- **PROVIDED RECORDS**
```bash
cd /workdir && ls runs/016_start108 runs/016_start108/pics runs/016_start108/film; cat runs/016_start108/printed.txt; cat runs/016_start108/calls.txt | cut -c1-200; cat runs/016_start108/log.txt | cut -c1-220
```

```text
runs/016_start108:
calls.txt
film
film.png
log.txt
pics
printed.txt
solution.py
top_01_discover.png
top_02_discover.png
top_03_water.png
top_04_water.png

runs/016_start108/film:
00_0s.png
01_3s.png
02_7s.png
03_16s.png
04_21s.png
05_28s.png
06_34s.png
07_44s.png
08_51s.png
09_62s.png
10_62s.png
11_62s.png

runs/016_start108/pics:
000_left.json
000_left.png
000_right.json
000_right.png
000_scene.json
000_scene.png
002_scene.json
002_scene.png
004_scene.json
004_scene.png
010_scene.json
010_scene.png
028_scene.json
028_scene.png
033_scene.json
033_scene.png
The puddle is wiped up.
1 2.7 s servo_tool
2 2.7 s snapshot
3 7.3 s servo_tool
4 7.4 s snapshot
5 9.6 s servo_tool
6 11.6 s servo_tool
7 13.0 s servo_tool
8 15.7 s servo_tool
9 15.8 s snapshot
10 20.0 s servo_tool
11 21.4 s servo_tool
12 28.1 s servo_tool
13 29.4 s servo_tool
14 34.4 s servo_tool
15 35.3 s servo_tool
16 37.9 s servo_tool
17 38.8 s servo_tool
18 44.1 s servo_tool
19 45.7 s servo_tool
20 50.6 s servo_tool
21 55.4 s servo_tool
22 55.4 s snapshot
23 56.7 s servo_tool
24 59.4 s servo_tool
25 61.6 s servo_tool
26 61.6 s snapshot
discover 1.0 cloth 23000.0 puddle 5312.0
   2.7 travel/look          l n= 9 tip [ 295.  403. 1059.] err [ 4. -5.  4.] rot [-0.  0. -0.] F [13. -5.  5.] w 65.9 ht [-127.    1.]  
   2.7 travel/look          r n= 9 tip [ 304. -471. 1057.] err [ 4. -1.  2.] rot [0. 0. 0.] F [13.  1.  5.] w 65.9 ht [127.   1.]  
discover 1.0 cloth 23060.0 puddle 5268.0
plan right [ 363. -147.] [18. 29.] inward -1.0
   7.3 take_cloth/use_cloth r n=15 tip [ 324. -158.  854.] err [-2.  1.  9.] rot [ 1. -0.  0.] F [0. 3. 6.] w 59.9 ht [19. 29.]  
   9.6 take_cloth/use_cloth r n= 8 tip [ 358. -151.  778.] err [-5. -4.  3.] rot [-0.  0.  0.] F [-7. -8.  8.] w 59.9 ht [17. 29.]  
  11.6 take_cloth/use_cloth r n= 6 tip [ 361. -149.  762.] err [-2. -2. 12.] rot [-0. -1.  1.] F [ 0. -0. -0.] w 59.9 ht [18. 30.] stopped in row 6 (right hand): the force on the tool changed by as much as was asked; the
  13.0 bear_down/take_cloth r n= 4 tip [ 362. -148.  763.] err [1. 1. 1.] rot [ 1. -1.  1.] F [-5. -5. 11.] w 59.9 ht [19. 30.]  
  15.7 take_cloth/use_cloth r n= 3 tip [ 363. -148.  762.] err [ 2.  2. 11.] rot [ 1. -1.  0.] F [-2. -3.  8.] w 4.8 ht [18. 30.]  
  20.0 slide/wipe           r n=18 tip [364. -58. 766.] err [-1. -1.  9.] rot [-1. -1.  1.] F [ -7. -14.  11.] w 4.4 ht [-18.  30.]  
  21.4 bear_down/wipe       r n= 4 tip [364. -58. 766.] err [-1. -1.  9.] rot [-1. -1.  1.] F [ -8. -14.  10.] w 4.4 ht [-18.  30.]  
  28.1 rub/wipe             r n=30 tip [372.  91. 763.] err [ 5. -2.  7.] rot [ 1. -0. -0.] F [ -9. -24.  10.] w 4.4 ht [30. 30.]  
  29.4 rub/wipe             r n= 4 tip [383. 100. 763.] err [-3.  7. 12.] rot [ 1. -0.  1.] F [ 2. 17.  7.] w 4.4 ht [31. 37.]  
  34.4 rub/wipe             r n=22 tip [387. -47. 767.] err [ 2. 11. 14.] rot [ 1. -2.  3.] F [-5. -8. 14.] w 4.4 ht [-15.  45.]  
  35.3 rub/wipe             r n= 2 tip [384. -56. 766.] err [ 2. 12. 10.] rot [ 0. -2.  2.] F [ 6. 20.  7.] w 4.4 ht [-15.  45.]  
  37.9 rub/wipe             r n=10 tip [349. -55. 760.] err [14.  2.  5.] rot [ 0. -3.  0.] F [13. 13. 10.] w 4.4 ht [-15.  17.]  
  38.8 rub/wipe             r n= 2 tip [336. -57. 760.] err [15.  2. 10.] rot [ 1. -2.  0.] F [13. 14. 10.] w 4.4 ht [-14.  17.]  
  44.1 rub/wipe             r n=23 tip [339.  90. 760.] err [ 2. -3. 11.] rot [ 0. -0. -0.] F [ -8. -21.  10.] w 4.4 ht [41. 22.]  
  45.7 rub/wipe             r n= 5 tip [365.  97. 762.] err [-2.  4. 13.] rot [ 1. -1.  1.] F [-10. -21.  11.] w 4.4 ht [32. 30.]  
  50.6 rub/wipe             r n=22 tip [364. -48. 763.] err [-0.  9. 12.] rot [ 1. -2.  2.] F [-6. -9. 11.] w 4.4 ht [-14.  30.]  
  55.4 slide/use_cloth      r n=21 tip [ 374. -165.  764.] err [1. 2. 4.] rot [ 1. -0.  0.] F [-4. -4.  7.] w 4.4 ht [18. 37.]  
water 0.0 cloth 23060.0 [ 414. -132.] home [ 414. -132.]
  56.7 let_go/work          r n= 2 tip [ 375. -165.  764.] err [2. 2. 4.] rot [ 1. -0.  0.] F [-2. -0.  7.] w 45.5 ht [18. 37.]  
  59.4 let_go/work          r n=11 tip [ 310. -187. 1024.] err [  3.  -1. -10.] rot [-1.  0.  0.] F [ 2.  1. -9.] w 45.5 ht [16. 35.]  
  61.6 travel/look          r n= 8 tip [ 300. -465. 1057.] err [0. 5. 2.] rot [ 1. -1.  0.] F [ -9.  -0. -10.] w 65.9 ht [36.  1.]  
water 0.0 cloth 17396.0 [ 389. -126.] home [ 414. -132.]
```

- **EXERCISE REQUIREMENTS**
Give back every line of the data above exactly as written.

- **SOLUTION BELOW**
```bash
cd /workdir && ls runs/016_start108 runs/016_start108/pics runs/016_start108/film; cat runs/016_start108/printed.txt; cat runs/016_start108/calls.txt | cut -c1-200; cat runs/016_start108/log.txt | cut -c1-220
```

```text
runs/016_start108:
calls.txt
film
film.png
log.txt
pics
printed.txt
solution.py
top_01_discover.png
top_02_discover.png
top_03_water.png
top_04_water.png

runs/016_start108/film:
00_0s.png
01_3s.png
02_7s.png
03_16s.png
04_21s.png
05_28s.png
06_34s.png
07_44s.png
08_51s.png
09_62s.png
10_62s.png
11_62s.png

runs/016_start108/pics:
000_left.json
000_left.png
000_right.json
000_right.png
000_scene.json
000_scene.png
002_scene.json
002_scene.png
004_scene.json
004_scene.png
010_scene.json
010_scene.png
028_scene.json
028_scene.png
033_scene.json
033_scene.png
The puddle is wiped up.
1 2.7 s servo_tool
2 2.7 s snapshot
3 7.3 s servo_tool
4 7.4 s snapshot
5 9.6 s servo_tool
6 11.6 s servo_tool
7 13.0 s servo_tool
8 15.7 s servo_tool
9 15.8 s snapshot
10 20.0 s servo_tool
11 21.4 s servo_tool
12 28.1 s servo_tool
13 29.4 s servo_tool
14 34.4 s servo_tool
15 35.3 s servo_tool
16 37.9 s servo_tool
17 38.8 s servo_tool
18 44.1 s servo_tool
19 45.7 s servo_tool
20 50.6 s servo_tool
21 55.4 s servo_tool
22 55.4 s snapshot
23 56.7 s servo_tool
24 59.4 s servo_tool
25 61.6 s servo_tool
26 61.6 s snapshot
discover 1.0 cloth 23000.0 puddle 5312.0
   2.7 travel/look          l n= 9 tip [ 295.  403. 1059.] err [ 4. -5.  4.] rot [-0.  0. -0.] F [13. -5.  5.] w 65.9 ht [-127.    1.]  
   2.7 travel/look          r n= 9 tip [ 304. -471. 1057.] err [ 4. -1.  2.] rot [0. 0. 0.] F [13.  1.  5.] w 65.9 ht [127.   1.]  
discover 1.0 cloth 23060.0 puddle 5268.0
plan right [ 363. -147.] [18. 29.] inward -1.0
   7.3 take_cloth/use_cloth r n=15 tip [ 324. -158.  854.] err [-2.  1.  9.] rot [ 1. -0.  0.] F [0. 3. 6.] w 59.9 ht [19. 29.]  
   9.6 take_cloth/use_cloth r n= 8 tip [ 358. -151.  778.] err [-5. -4.  3.] rot [-0.  0.  0.] F [-7. -8.  8.] w 59.9 ht [17. 29.]  
  11.6 take_cloth/use_cloth r n= 6 tip [ 361. -149.  762.] err [-2. -2. 12.] rot [-0. -1.  1.] F [ 0. -0. -0.] w 59.9 ht [18. 30.] stopped in row 6 (right hand): the force on the tool changed by as much as was asked; the
  13.0 bear_down/take_cloth r n= 4 tip [ 362. -148.  763.] err [1. 1. 1.] rot [ 1. -1.  1.] F [-5. -5. 11.] w 59.9 ht [19. 30.]  
  15.7 take_cloth/use_cloth r n= 3 tip [ 363. -148.  762.] err [ 2.  2. 11.] rot [ 1. -1.  0.] F [-2. -3.  8.] w 4.8 ht [18. 30.]  
  20.0 slide/wipe           r n=18 tip [364. -58. 766.] err [-1. -1.  9.] rot [-1. -1.  1.] F [ -7. -14.  11.] w 4.4 ht [-18.  30.]  
  21.4 bear_down/wipe       r n= 4 tip [364. -58. 766.] err [-1. -1.  9.] rot [-1. -1.  1.] F [ -8. -14.  10.] w 4.4 ht [-18.  30.]  
  28.1 rub/wipe             r n=30 tip [372.  91. 763.] err [ 5. -2.  7.] rot [ 1. -0. -0.] F [ -9. -24.  10.] w 4.4 ht [30. 30.]  
  29.4 rub/wipe             r n= 4 tip [383. 100. 763.] err [-3.  7. 12.] rot [ 1. -0.  1.] F [ 2. 17.  7.] w 4.4 ht [31. 37.]  
  34.4 rub/wipe             r n=22 tip [387. -47. 767.] err [ 2. 11. 14.] rot [ 1. -2.  3.] F [-5. -8. 14.] w 4.4 ht [-15.  45.]  
  35.3 rub/wipe             r n= 2 tip [384. -56. 766.] err [ 2. 12. 10.] rot [ 0. -2.  2.] F [ 6. 20.  7.] w 4.4 ht [-15.  45.]  
  37.9 rub/wipe             r n=10 tip [349. -55. 760.] err [14.  2.  5.] rot [ 0. -3.  0.] F [13. 13. 10.] w 4.4 ht [-15.  17.]  
  38.8 rub/wipe             r n= 2 tip [336. -57. 760.] err [15.  2. 10.] rot [ 1. -2.  0.] F [13. 14. 10.] w 4.4 ht [-14.  17.]  
  44.1 rub/wipe             r n=23 tip [339.  90. 760.] err [ 2. -3. 11.] rot [ 0. -0. -0.] F [ -8. -21.  10.] w 4.4 ht [41. 22.]  
  45.7 rub/wipe             r n= 5 tip [365.  97. 762.] err [-2.  4. 13.] rot [ 1. -1.  1.] F [-10. -21.  11.] w 4.4 ht [32. 30.]  
  50.6 rub/wipe             r n=22 tip [364. -48. 763.] err [-0.  9. 12.] rot [ 1. -2.  2.] F [-6. -9. 11.] w 4.4 ht [-14.  30.]  
  55.4 slide/use_cloth      r n=21 tip [ 374. -165.  764.] err [1. 2. 4.] rot [ 1. -0.  0.] F [-4. -4.  7.] w 4.4 ht [18. 37.]  
water 0.0 cloth 23060.0 [ 414. -132.] home [ 414. -132.]
  56.7 let_go/work          r n= 2 tip [ 375. -165.  764.] err [2. 2. 4.] rot [ 1. -0.  0.] F [-2. -0.  7.] w 45.5 ht [18. 37.]  
  59.4 let_go/work          r n=11 tip [ 310. -187. 1024.] err [  3.  -1. -10.] rot [-1.  0.  0.] F [ 2.  1. -9.] w 45.5 ht [16. 35.]  
  61.6 travel/look          r n= 8 tip [ 300. -465. 1057.] err [0. 5. 2.] rot [ 1. -1.  0.] F [ -9.  -0. -10.] w 65.9 ht [36.  1.]  
water 0.0 cloth 17396.0 [ 389. -126.] home [ 414. -132.]
```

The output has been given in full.